Over the last few decades, astronomers have discovered extra-solar planets (exoplanets) orbiting other stars. The official count is over 5,000 exoplanets. However, the thinking is that most stars have planets, so there are probably trillions and trillions of them out there.

Exoplanets come in different sizes like the planets in our solar system (Mercury-sized, Earth-sized, Neptune-sized, and Jupiter-sized). The exception are the “super-Earths” and “mini-Neptunes”. These planets are larger than the Earth, but smaller than Neptune and, for some reason, we don’t find any like these in our solar system.

Astronomers are searching the sky for more exoplanets. The goal is to find an Earth sized planet in what is called the habitable zone (aka the Goldilocks zone) where it is not too hot and not too cold, but just right for a planet like the Earth. Who knows, “Earth 2.0” might be out there somewhere.

Galaxies

Stars are found in galaxies and our star, the Sun, is located in the Milky Way galaxy.

When we look up from a dark location, we can see a band of light stretching across the sky. That is the Milky Way. We’re actually looking at it edge on from the inside. So, we really can’t directly see what it looks like. But we do know that our Milky Way is a barred spiral galaxy some 100,000 light years across. The Milky Way has a bar at its center and two main spiral arms (Scutum-Centaurus and Perseus) coming off the bar. The Sun is around ½ of the way out from the galactic center in the Orion spur near the minor Sagittarius arm of the Milky Way.

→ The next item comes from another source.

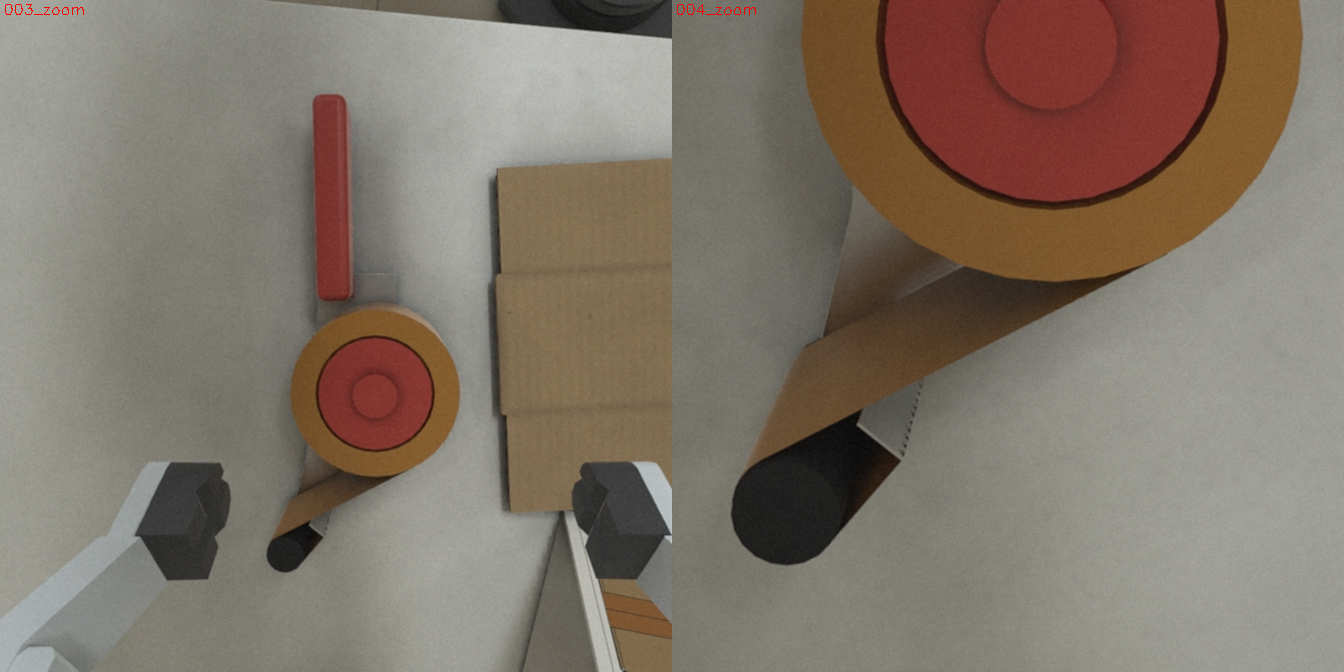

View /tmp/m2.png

The Milky Way is found in the local group of galaxies along with around 50 or more other members. Our galaxy is one of the two large spiral galaxies in the local group. The other is Andromeda, which is moving toward us and will collide with the Milky Way to create the Milkomeda galaxy in another 4 ½ billion years. It will then take up to 3 billion years for them to merge completely. Remember to duck.

It is not completely clear which came first, galaxies or stars. In any event it is gravity that binds stars together in galaxies. When we look at the cosmic microwave background (radiation left over from the early universe), we see that the universe is not completely smooth. There are patches that are hotter and patches that are colder. Astronomers believe that the hotter patches eventually formed galaxies and galactic clusters. The cooler patches became voids.

Not all galaxies look the same, and they tend to come in three primary shapes (Elliptical, Spiral, or Irregular). The Milky Way and Andromeda are both examples of spiral galaxies. Once they merge, Milkomeda will be an elliptical galaxy. The two satellite galaxies of the Milky Way, the Large and Small Magellanic Clouds, are both irregular galaxies.

Most, if not all galaxies, have supermassive black holes at their center. This includes the Milky Way with Sagittarius A*. The first ever image of our black hole was taken just a few months ago.

When early galaxies were forming, these black holes began pulling in huge amounts of material as they grew larger and larger. The galactic material swirled around the black holes as an accretion disk, but it was so much material that they couldn’t absorb it all at once. The friction from the material falling into the black hole heated up the accretion disk so much that it began to emit high energetic electromagnetic radiation. We see this radiation in the distant part of the universe as extremely bright quasars, and they are evidence of early galaxies being formed.